Why Europe shouldn’t just copy the US stablecoin model

European Central Bank (ECB) President Christine Lagarde has spoken out against the need for private issuance of euro-pegged stablecoins, even in the face of a market 98% dominated by dollar-pegged tokens.

Despite the rapid global adoption of USD stablecoins, Largarde argued that Europe should focus on building a token settlement infrastructure anchored in central bank currency rather than simply replicating the U.S. stablecoin model in a speech Friday at the Bank of Spain’s Latin American Economic Forum in Madrid.

“The case for promoting euro-denominated stablecoins is much weaker than it seems,” Lagarde said, arguing that the technological case for stablecoins can be replicated by central bank infrastructure, while their monetary function introduces unacceptable risks to financial stability.

The comments come as Qivalis, a consortium of 12 of Europe’s largest banks including ING, BBVA, BNP Paribas, Danske Bank and UniCredit, announced plans to launch a privately issued digital euro, not a CBDC, later this year, on the same premise that Europe faces dollarization risks.

“If we don’t have an on-chain euro with significant liquidity, then the only alternative is the US dollar,” Jan-Oliver Sell, CEO of Qivalis, told CoinDesk. “This represents a real risk for Europe’s financial and digital sovereignty.”

Lagarde reiterated her warnings that stablecoins could create risks to financial stability during times of market stress. She referenced the collapse of Silicon Valley Bank in March 2023, when Circle revealed that $3.3 billion of its USDC reserves were in the bank, causing its stablecoin to briefly unpeg.
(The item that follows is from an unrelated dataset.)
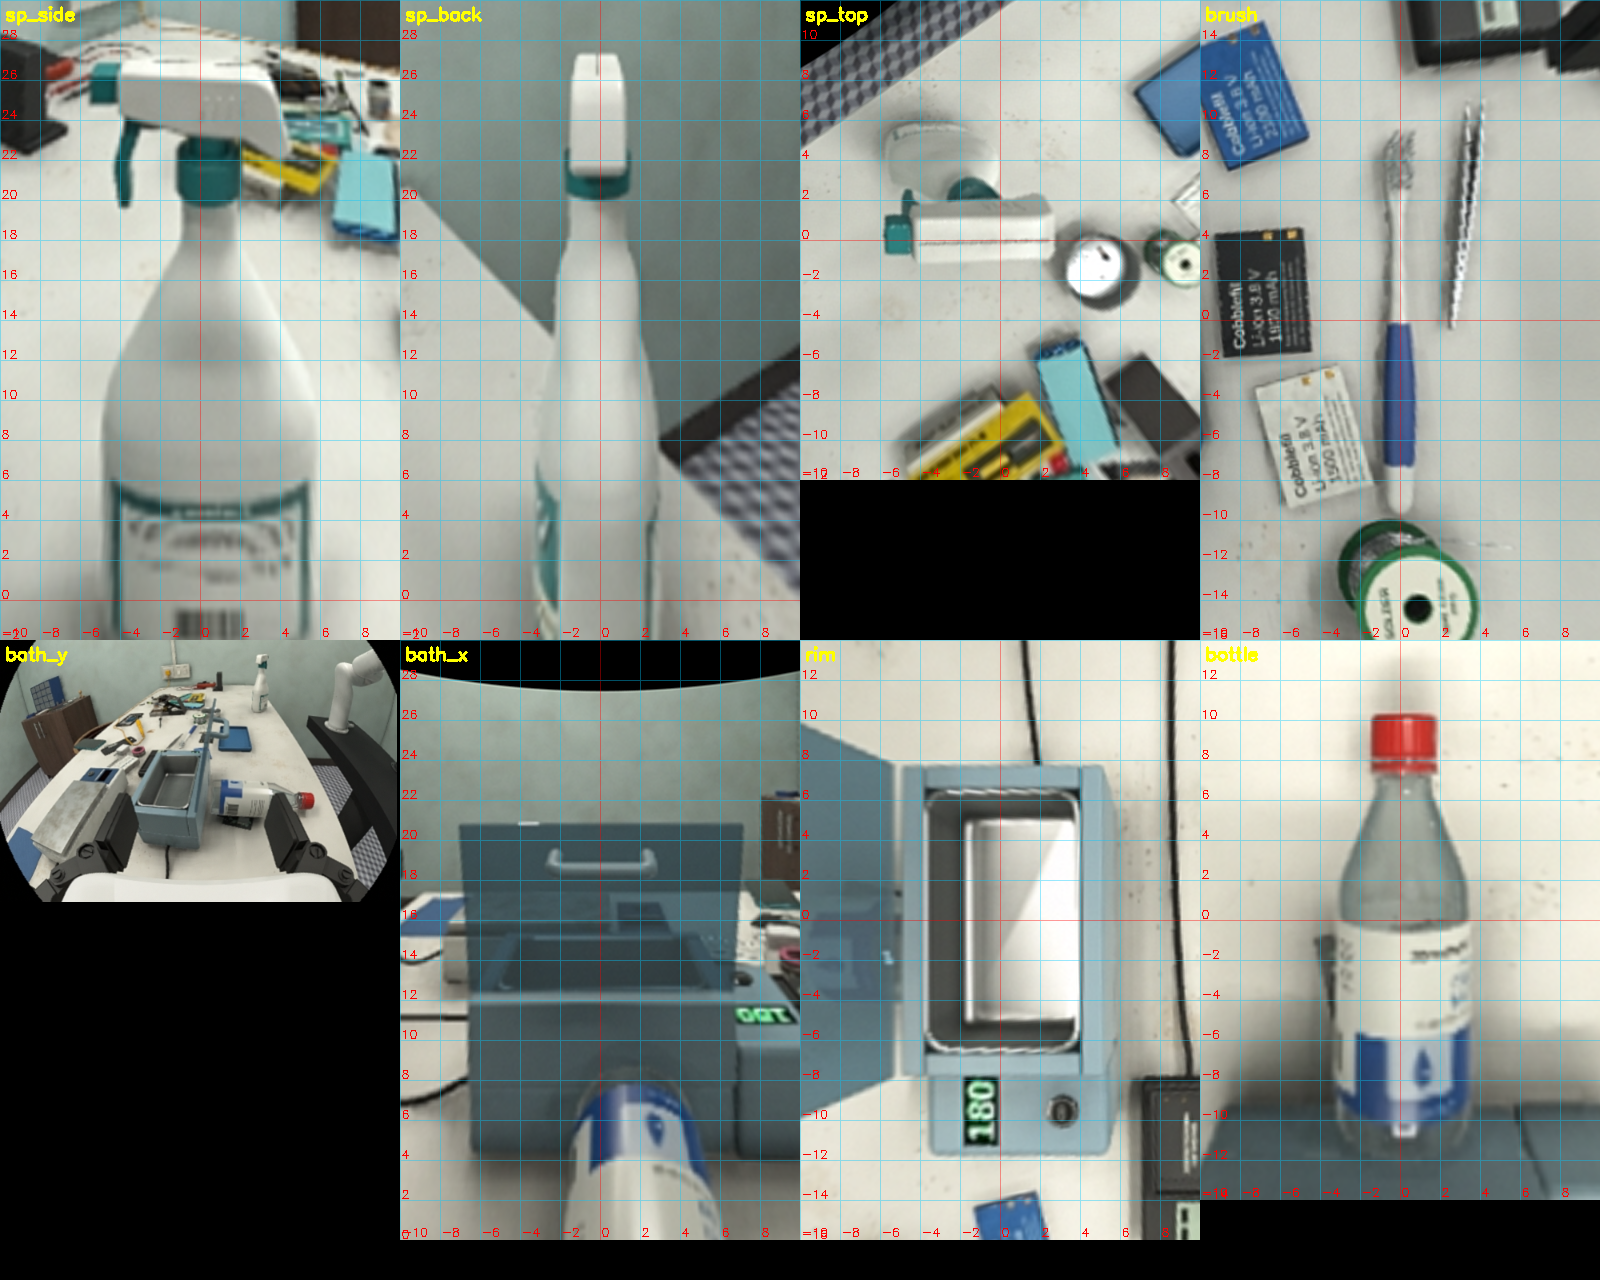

“On a large scale, such dynamics can transmit stress to underlying asset markets. The promise of redemption at par depends on market confidence itself which can disappear when financial stability deteriorates – and a massive redemption can accelerate this deterioration,” she said on Friday.

“As stablecoin usage increases, so does the potential for feedback loops between redemptions and asset markets, particularly where issuers are not banks.”

The growing global dominance of US dollar-pegged stablecoins issued by Tether and Circle poses risks to the European financial system, Lagarde said on Friday.

Lagarde noted that circulation in six years increased from $10 billion to $310 billion. However, she expressed concern that almost 90% of the market is controlled by two issuers – Tether. and USDC Circle).

She said that in Europe, debate is intensifying over the urgent need for the bloc to remain relevant.

“Europe must respond by promoting its own euro-denominated stablecoins,” she said. “Otherwise, it will face a future of digital dollarization and a loss of monetary sovereignty.” Lagarde calls on EU countries to support the development of a CBDC. “We need to build the public infrastructure that will allow alternative instruments, such as stablecoins and other forms of tokenized money, to operate within a framework anchored by central bank money,” she said.

Late last year, Lagarde announced the ECB’s plans for a “digital euro by 2029, assuming that European co-legislators adopt the necessary regulations by 2026”, adding that preparatory steps, including pilot exercises and initial transactions, could begin as early as mid-2027.